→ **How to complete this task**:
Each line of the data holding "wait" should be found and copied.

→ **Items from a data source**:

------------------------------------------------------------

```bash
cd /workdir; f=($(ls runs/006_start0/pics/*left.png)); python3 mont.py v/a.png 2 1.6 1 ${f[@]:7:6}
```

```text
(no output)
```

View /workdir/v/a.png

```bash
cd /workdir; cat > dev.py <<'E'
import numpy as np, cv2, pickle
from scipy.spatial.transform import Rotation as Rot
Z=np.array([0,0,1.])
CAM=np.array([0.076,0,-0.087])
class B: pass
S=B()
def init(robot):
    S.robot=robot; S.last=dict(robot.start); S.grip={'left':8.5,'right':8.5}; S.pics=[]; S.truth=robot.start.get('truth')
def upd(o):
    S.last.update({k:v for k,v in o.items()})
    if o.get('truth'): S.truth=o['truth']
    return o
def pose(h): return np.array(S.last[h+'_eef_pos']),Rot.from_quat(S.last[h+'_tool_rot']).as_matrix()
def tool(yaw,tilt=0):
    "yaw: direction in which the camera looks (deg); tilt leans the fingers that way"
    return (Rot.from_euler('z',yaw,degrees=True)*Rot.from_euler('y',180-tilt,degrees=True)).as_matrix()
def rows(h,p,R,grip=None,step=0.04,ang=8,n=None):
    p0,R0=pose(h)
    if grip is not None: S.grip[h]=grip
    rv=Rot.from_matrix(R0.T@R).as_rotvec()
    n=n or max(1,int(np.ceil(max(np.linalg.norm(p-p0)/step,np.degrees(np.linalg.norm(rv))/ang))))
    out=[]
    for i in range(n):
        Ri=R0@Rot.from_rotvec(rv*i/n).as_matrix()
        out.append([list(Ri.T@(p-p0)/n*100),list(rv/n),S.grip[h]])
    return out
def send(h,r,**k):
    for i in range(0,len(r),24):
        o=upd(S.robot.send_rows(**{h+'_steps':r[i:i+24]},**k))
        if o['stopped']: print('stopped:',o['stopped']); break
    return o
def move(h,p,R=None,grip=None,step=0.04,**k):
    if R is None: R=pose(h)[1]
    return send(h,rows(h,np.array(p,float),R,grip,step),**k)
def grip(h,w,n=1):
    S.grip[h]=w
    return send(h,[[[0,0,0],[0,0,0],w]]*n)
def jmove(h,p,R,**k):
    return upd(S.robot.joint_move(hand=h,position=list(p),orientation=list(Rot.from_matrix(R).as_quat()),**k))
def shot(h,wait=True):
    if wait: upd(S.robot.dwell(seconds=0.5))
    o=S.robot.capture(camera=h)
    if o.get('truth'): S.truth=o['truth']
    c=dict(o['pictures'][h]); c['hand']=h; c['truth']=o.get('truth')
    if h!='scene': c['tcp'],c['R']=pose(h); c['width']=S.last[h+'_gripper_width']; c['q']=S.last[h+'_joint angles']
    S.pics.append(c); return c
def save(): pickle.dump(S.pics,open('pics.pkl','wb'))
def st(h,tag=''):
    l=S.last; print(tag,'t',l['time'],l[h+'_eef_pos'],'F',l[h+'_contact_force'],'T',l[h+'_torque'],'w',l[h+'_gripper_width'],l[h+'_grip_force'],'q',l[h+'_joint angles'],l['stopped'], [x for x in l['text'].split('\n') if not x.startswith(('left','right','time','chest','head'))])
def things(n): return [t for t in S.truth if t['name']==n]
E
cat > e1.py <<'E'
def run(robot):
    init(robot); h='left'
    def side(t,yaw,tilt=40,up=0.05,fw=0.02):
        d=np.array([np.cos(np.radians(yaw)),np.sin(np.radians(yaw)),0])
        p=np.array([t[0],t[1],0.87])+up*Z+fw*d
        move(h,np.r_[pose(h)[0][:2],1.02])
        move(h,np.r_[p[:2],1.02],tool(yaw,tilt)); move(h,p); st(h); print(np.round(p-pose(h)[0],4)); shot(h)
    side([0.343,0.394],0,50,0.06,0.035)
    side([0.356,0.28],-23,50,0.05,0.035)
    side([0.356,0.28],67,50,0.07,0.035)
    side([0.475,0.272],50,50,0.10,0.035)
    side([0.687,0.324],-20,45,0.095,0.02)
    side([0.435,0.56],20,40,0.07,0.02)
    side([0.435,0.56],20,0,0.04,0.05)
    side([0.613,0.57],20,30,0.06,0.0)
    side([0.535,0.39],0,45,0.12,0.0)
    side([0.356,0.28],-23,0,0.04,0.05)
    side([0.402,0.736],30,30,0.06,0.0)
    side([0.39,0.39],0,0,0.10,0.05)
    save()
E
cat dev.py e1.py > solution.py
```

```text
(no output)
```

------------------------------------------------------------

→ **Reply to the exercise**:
def shot(h,wait=True):
    if wait: upd(S.robot.dwell(seconds=0.5))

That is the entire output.